Background & Purpose

Like many areas across the country, housing is increasingly scarce on Mount Desert Island due to a variety of factors, including market dynamics, regulatory forces, the high costs of construction, inflation, labor shortages, residual fallout from pandemic supply chain issues, and low interest rates during the pandemic spurring a surge in purchases of primary and second homes. Mount Desert Island faces additional pressures due it its desirable location, limited land availability, limited year-round rental options, limited public infrastructure, and a historically hot second-home market and, now, short-term rental market.

The result is that our housing stock is often unaffordable to year-round households and unavailable for seasonal workers. These issues are having ramifications on our communities and our island-wide economy. Major employers struggle to attract and retain workers, businesses are unable to stay open on a regular schedule, and service delivery of municipal and healthcare services are strained.

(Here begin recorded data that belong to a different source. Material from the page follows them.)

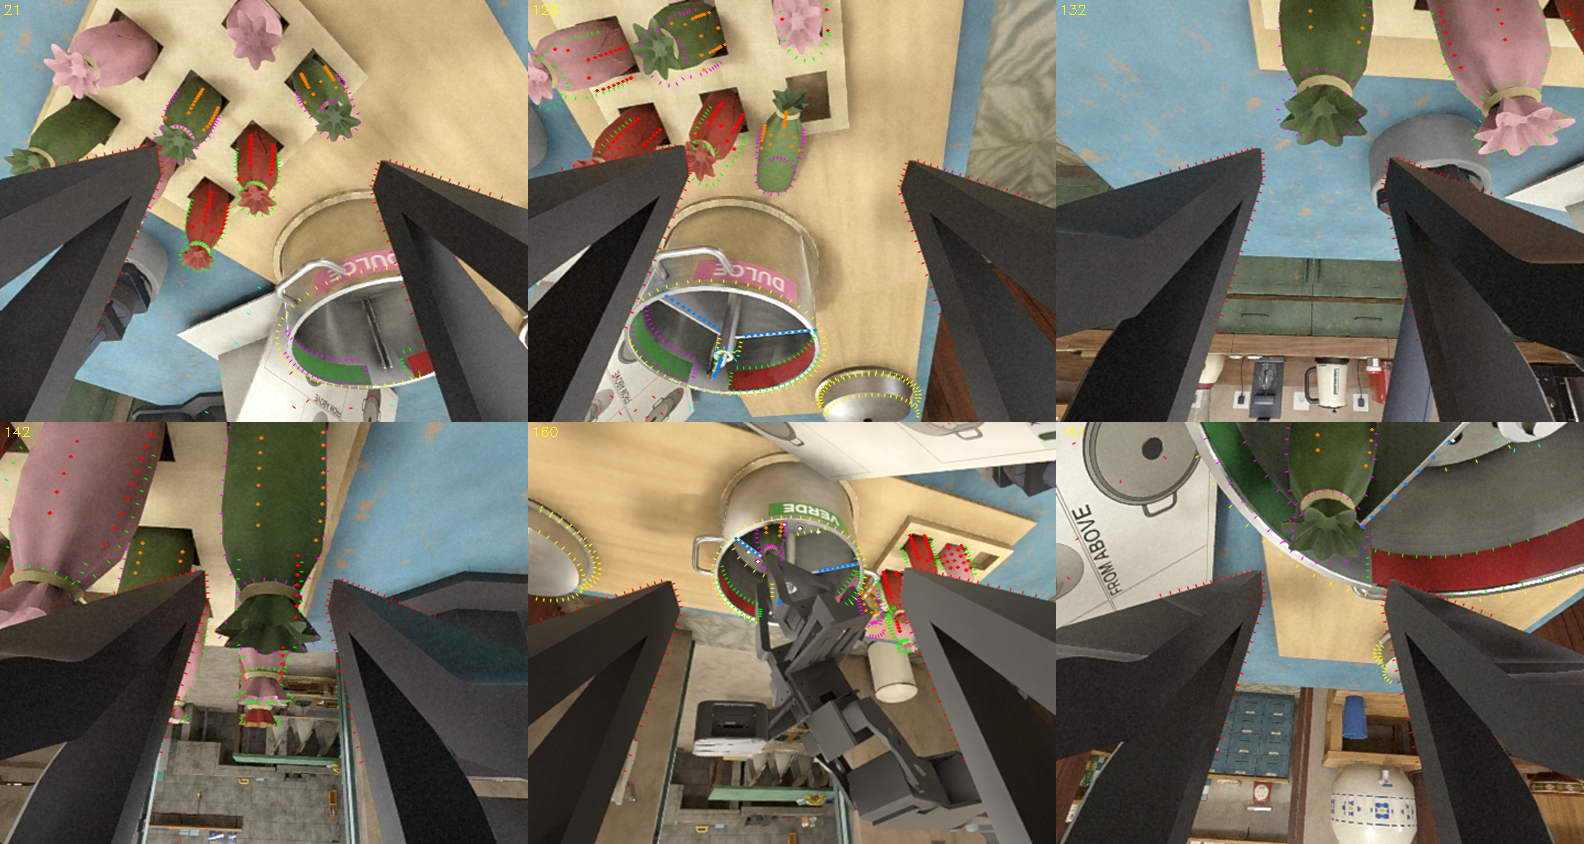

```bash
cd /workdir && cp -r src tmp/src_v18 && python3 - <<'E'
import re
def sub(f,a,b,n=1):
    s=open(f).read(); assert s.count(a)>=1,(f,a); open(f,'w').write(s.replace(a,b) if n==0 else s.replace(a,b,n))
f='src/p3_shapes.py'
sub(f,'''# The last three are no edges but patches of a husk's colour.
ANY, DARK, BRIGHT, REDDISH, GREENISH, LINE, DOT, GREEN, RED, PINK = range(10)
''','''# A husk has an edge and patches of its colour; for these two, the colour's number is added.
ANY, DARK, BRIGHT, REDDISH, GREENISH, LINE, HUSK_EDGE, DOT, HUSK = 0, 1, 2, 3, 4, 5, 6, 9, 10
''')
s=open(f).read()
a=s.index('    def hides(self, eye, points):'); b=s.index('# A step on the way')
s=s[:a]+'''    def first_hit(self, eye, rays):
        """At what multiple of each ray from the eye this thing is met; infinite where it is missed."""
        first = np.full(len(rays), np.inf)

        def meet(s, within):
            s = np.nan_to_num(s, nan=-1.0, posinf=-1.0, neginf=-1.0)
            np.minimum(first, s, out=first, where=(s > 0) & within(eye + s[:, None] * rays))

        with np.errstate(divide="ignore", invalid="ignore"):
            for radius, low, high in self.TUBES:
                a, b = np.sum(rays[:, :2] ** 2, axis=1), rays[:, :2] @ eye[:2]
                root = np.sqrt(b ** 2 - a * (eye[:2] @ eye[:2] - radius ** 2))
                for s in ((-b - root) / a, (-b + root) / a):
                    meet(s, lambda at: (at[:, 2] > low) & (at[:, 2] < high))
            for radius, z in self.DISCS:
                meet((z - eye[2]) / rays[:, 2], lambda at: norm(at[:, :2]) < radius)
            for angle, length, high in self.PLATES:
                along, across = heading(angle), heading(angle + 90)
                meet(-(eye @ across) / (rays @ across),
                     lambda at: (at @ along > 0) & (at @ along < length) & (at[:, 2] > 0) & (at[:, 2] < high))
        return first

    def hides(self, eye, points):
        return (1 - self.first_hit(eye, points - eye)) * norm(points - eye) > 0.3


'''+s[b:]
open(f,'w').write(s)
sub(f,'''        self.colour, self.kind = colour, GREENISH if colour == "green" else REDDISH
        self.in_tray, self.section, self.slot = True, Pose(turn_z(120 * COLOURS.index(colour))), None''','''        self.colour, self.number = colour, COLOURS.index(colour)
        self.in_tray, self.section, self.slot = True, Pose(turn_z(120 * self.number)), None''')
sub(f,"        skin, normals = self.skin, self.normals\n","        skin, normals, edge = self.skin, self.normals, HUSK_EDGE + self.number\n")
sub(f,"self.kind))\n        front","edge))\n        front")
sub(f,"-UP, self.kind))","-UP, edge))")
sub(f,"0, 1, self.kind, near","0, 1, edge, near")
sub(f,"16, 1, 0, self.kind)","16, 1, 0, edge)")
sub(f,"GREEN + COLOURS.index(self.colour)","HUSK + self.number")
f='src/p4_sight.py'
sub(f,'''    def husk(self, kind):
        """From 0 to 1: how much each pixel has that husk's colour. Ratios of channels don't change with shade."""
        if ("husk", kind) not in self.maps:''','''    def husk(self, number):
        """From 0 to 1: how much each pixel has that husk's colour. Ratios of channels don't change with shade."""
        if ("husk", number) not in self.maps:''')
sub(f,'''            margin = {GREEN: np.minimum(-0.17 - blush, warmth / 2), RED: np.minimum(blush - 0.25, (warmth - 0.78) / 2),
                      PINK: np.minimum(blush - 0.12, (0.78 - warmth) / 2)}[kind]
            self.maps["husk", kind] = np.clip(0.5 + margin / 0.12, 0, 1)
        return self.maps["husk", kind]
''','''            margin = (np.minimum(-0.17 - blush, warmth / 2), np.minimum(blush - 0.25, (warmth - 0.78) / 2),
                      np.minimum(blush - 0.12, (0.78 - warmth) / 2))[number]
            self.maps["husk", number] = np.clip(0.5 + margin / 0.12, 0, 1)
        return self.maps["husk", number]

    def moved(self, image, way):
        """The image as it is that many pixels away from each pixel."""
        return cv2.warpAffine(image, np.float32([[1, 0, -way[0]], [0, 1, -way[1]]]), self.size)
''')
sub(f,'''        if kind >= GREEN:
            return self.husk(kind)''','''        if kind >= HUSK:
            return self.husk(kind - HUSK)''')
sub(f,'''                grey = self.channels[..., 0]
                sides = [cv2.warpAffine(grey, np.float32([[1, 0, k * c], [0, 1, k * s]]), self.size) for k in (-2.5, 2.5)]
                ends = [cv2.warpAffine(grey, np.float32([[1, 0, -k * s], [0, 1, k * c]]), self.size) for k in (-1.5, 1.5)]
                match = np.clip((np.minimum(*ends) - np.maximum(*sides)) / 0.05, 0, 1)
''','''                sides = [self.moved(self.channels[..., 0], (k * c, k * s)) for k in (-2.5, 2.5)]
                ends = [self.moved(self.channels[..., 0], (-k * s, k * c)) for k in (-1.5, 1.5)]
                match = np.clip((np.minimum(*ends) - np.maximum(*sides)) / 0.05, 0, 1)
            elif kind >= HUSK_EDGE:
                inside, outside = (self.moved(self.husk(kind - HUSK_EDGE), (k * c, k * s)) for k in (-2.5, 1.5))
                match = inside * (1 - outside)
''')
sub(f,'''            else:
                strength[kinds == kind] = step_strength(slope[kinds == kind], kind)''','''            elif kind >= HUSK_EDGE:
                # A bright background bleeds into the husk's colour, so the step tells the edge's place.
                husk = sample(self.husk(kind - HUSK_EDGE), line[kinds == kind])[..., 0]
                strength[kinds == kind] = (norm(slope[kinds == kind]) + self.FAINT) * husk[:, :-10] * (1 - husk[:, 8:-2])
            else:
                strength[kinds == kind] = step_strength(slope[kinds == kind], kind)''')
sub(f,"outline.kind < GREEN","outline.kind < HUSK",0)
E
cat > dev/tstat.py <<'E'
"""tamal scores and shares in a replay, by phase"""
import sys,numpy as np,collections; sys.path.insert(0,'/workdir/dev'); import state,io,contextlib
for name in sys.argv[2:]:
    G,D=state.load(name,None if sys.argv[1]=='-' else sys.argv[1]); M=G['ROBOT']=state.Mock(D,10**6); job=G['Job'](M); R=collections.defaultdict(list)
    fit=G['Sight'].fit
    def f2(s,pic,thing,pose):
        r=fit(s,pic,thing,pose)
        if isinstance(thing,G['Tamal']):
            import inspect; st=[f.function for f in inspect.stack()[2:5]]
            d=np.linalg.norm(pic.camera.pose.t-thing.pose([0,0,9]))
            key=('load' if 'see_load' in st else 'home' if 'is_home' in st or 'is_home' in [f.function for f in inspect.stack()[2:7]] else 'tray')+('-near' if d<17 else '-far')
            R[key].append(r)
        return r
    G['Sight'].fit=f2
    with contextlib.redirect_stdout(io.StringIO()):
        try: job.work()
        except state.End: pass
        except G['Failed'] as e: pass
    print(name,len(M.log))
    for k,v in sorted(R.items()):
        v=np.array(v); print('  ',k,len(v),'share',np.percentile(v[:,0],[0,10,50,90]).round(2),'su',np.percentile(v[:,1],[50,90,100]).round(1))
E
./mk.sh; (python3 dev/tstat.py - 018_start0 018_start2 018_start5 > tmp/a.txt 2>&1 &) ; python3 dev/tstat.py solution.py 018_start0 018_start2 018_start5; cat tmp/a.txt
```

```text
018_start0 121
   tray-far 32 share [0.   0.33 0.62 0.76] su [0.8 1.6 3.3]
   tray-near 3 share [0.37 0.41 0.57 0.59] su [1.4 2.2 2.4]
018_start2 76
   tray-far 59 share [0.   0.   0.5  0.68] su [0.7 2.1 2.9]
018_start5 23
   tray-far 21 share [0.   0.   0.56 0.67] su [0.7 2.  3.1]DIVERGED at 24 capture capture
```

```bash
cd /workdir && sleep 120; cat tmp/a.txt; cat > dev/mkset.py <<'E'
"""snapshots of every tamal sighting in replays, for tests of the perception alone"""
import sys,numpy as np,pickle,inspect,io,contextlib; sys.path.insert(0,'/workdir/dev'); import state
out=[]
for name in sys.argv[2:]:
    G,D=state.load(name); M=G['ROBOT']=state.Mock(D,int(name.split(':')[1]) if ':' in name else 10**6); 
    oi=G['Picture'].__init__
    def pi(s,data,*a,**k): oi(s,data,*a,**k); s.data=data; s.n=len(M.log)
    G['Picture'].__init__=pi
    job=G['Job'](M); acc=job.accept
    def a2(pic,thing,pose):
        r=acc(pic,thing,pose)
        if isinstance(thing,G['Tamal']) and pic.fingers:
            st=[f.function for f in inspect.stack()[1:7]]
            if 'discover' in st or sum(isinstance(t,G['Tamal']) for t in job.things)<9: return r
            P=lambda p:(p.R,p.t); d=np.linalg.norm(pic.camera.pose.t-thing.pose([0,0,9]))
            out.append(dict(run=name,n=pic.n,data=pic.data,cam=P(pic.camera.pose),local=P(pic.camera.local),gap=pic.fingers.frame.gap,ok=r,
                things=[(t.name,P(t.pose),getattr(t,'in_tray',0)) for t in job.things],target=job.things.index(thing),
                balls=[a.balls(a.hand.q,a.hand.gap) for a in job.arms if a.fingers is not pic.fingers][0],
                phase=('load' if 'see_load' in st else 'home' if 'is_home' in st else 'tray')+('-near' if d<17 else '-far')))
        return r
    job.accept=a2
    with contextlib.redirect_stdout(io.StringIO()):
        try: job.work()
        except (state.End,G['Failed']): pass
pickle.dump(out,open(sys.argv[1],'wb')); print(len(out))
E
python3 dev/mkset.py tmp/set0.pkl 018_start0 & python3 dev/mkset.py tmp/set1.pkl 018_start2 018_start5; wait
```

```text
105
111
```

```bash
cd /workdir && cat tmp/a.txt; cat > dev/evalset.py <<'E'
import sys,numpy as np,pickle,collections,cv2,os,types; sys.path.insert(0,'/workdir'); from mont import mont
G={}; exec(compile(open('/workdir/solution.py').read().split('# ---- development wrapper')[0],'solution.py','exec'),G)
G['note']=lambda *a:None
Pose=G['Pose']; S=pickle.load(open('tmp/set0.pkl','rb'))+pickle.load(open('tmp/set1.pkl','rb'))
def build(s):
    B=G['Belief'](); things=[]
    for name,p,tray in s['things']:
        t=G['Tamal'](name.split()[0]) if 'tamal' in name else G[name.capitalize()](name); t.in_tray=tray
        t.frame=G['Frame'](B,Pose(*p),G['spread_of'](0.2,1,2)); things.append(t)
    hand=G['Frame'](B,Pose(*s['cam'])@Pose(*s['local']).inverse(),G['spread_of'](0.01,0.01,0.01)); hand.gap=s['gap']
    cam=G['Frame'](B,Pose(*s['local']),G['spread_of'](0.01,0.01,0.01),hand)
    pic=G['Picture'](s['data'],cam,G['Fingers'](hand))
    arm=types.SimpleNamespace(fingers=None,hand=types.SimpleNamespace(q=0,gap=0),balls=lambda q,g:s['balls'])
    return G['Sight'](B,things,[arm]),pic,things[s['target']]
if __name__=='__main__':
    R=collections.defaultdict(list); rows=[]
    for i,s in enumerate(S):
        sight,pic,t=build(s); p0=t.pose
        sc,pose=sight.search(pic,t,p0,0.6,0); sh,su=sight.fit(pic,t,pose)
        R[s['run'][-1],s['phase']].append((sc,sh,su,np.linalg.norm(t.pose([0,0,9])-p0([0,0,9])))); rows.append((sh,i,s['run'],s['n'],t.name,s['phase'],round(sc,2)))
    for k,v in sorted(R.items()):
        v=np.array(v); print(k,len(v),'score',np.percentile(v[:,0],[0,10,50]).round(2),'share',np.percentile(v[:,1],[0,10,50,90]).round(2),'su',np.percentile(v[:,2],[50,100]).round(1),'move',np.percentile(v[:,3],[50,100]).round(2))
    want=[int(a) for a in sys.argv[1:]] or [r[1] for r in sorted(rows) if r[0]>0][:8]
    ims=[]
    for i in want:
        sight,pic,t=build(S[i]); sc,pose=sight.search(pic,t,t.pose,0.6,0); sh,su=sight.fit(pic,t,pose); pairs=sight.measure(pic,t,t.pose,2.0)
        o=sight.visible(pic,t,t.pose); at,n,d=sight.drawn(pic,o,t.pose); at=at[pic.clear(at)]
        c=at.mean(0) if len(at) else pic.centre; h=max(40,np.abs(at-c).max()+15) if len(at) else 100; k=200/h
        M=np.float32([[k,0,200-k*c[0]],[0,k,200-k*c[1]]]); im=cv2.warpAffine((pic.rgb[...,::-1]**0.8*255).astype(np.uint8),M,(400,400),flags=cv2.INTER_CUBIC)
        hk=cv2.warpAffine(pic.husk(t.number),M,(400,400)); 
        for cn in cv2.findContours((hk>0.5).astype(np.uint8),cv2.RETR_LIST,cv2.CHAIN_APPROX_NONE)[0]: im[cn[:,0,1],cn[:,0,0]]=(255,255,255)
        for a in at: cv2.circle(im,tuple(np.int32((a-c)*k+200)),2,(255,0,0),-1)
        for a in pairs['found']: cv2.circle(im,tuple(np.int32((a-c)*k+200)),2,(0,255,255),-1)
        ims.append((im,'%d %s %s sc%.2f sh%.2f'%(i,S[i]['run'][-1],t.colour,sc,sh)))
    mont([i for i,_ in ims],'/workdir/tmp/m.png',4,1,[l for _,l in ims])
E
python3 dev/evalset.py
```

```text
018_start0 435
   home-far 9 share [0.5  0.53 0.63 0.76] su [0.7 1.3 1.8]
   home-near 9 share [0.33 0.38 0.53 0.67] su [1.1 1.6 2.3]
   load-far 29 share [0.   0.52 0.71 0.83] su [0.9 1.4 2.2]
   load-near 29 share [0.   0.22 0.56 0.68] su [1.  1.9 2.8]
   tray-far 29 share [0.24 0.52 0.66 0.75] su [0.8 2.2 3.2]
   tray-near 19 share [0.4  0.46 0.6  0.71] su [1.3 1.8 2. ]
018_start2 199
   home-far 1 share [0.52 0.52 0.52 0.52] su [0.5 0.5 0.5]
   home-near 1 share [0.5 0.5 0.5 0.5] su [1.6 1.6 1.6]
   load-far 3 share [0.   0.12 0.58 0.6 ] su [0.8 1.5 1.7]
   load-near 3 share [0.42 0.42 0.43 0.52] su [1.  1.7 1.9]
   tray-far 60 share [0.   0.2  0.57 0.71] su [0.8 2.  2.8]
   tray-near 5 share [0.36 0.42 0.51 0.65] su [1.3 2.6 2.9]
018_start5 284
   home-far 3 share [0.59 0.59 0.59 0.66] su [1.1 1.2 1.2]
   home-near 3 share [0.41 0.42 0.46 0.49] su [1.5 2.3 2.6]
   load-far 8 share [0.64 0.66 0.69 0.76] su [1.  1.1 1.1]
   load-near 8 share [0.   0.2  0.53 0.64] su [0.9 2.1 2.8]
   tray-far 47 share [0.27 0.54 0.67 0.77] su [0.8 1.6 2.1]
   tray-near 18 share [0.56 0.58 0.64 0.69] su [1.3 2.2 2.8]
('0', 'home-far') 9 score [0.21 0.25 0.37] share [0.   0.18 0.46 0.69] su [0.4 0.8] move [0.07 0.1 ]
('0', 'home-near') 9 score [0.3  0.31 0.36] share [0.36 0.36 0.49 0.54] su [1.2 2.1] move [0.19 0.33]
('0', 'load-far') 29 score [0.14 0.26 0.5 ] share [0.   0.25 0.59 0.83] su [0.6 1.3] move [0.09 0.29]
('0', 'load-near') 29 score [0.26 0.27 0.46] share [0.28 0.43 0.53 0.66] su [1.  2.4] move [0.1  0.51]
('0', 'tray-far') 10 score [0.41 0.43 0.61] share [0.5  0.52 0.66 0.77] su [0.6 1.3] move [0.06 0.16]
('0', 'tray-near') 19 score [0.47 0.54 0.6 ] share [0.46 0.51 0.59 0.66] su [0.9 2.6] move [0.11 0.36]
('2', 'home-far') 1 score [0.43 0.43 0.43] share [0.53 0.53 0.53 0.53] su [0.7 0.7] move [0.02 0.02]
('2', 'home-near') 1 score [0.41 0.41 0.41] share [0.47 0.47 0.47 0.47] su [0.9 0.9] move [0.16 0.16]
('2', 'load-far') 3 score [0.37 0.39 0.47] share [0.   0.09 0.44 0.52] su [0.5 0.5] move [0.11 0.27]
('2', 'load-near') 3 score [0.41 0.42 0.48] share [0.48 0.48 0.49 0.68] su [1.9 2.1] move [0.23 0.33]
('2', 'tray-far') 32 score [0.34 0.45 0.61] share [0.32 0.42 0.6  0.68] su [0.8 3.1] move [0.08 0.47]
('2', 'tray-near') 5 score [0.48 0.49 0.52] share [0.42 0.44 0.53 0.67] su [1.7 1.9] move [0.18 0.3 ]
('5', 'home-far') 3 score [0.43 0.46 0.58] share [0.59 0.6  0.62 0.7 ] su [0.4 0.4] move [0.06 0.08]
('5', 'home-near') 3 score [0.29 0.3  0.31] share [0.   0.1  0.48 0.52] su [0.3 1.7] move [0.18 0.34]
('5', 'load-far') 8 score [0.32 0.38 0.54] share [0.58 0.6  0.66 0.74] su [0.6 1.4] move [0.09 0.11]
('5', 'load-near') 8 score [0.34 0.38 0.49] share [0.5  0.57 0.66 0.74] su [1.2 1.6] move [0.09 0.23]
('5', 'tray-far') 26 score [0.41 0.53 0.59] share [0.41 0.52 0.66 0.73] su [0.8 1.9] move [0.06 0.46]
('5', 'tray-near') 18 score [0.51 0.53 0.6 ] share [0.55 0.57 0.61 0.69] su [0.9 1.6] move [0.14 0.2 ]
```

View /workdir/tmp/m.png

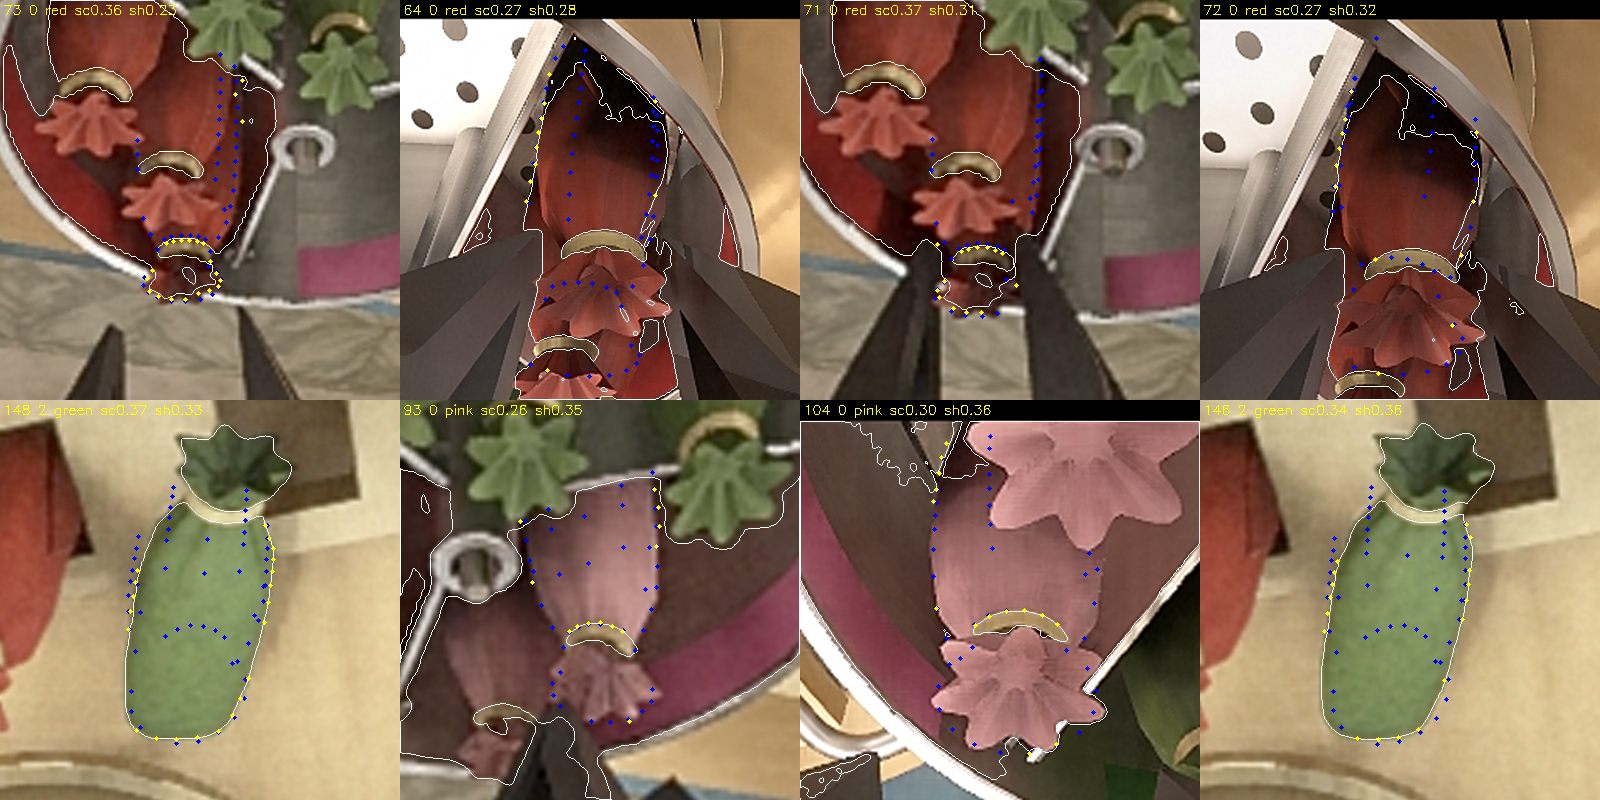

The graph above shows the relative increases in income (orange) and home prices (navy blue) in the four towns on Mount Desert Island (Tremont, Southwest Harbor, Bar Harbor, and Mount Desert), Maine since 2000.
Source: Maine Housing.

What do we hope to achieve?

The MDI Housing Solutions Initiative strives to create a framework for addressing the ongoing need for different types of housing on MDI, to bring potential partners together, and facilitate a dialogue about island-wide housing and economic issues. Housing will always be a challenge on MDI and this project seeks to foster collaborative, community-driven solutions through facilitated meetings, forums, workshops, public outreach, cultural sector projects, policy changes, and the identification of new funding sources and mechanisms.